Göttinger Predigten im Internet
hg.
von Ulrich Nembach und Johannes Neukirch


Drittletzter
Sonntag des Kirchenjahres

7. November 1999
Lukas 11,
14-23

Werner Zager


Exegetische Anmerkungen

Ev. Apostelkirche Bochum-Querenburg

Universitätsgottesdienst

Und er trieb einen bösen Geist aus, der
war stumm. Und es geschah, als der Geist ausfuhr, da redete der Stumme. Und die
Menge verwunderte sich.
Einige aber unter ihnen sprachen: Er treibt die
bösen Geister aus durch Beelzebul, ihren Obersten.
Andere aber
versuchten ihn und forderten von ihm ein Zeichen vom Himmel.
Er aber
erkannte ihre Gedanken und sprach zu ihnen: Jedes Reich, das mit sich selbst
uneins ist, wird verwüstet, und ein Haus fällt über das andre.

Ist aber der Satan auch mit sich selbst uneins, wie kann sein Reich
bestehen? Denn ihr sagt, ich treibe die bösen Geister aus durch Beelzebul.

Wenn aber ich die bösen Geister durch Beelzebul austreibe, durch wen
treiben eure Söhne sie aus?
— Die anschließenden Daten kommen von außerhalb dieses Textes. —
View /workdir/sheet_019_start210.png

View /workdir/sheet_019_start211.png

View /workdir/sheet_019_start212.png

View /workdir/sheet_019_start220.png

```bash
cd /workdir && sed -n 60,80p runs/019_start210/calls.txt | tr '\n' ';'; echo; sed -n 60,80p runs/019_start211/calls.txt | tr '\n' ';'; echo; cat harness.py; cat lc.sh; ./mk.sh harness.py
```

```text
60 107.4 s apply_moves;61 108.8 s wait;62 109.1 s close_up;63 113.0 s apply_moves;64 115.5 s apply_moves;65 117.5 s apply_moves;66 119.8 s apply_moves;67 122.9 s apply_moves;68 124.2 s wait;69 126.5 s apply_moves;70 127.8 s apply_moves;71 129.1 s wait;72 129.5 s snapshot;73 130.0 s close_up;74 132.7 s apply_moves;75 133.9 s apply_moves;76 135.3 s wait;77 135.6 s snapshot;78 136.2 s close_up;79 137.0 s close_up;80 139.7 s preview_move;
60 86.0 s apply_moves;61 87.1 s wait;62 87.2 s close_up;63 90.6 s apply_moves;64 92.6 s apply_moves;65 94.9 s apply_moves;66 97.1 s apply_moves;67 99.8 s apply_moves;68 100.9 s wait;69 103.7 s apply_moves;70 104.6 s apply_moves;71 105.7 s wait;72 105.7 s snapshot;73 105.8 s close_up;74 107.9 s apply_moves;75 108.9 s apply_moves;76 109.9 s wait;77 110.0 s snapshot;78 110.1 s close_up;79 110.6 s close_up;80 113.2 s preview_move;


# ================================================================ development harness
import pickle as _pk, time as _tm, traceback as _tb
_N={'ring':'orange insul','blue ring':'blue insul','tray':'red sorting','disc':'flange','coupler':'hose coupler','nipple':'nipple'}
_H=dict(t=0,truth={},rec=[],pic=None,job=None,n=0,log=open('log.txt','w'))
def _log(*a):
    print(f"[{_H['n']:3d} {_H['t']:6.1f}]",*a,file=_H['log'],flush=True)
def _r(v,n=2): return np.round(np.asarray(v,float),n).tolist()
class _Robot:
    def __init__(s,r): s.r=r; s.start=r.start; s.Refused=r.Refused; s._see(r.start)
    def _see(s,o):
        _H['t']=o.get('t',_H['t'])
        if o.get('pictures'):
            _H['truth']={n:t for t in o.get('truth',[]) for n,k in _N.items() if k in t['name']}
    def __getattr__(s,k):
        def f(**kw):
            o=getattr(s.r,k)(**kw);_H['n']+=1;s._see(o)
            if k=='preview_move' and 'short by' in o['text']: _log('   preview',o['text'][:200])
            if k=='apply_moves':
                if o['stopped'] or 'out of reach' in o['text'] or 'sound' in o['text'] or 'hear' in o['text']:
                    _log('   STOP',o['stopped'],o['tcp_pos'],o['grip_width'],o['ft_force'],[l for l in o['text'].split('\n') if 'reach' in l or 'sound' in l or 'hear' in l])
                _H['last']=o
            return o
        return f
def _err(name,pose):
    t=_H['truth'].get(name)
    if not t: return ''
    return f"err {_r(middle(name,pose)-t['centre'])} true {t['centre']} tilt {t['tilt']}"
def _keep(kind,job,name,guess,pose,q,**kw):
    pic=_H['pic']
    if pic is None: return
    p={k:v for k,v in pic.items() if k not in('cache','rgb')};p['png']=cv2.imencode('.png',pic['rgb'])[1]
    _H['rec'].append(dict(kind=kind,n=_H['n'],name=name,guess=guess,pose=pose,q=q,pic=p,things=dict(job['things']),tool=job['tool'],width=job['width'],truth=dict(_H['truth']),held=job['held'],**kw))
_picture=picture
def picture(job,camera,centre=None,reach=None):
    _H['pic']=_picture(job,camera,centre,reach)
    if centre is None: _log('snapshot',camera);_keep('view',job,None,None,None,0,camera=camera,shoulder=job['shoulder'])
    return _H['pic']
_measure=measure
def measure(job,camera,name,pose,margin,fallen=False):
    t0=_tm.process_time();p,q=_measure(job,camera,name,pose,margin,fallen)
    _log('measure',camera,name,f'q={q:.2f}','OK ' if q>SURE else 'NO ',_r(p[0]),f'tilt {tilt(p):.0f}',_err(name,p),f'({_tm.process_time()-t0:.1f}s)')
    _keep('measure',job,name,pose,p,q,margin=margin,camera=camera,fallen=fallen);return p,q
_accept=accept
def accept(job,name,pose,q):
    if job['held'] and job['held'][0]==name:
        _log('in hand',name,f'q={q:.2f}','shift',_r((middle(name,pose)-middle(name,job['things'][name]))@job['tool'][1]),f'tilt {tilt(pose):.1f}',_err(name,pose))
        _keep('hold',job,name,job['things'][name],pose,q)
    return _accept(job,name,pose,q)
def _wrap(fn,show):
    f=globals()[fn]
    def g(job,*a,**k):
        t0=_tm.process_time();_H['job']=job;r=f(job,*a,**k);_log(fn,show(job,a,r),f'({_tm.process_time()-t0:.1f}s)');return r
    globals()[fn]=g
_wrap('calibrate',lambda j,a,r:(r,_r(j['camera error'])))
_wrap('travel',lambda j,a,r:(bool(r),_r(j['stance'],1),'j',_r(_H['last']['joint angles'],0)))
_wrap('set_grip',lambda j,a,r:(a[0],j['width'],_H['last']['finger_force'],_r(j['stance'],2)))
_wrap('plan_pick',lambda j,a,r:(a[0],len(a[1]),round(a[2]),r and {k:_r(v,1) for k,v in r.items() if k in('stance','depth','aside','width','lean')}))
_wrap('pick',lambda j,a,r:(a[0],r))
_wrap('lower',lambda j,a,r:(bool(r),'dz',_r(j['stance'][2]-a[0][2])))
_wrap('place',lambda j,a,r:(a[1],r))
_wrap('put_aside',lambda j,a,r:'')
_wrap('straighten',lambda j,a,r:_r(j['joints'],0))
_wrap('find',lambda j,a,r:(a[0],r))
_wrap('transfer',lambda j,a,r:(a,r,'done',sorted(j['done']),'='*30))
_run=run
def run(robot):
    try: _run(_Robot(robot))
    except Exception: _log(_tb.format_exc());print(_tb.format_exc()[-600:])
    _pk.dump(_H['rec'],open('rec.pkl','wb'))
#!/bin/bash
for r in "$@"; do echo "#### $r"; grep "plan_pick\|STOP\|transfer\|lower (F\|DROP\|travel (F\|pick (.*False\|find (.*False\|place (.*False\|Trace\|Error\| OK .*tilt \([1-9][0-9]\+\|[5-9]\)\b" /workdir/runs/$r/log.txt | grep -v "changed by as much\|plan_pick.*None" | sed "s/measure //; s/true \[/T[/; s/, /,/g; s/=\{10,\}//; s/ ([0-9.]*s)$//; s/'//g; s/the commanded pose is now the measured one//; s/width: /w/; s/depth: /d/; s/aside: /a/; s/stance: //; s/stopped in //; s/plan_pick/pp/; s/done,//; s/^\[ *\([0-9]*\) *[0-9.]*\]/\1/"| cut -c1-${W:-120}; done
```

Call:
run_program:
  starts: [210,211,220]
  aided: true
Darum werden sie eure Richter sein.
Wenn
ich aber durch Gottes Finger die bösen Geister austreibe, so ist ja das
Reich Gottes zu euch gekommen.
Wenn ein Starker gewappnet seinen Palast
bewacht, so bleibt, was er hat, in Frieden.
Wenn aber ein Stärkerer
über ihn kommt und überwindet ihn, so nimmt er ihm seine
Rüstung, auf die er sich verließ, und verteilt die Beute.
Wer
nicht mit mir ist, der ist gegen mich; und wer nicht mit mir sammelt, der
zerstreut.

Predigt

Einleitung

„ – eine Wundergeschichte, eine
Geschichte voller mythologischer Anschauungen, eine Geschichte geprägt vom
antiken Weltbild. Eigentlich keine Geschichte für uns, uns
aufgeklärte Menschen.“

Liebe Gemeinde, gerade wir Menschen im Zeitalter
des modernen aufgeklärten Denkens, gerade wir haben nur schwer einen
Zugang zu solchen Geschichten und legen sie daher meist recht vorschnell ad
acta.

Zweifellos gehört diese Geschichte der Zeit
des uralten, längst überholten Weltbildes an: hier die finstere Welt
der Dämonen – dort die lautere, befreiende Kraft Gottes.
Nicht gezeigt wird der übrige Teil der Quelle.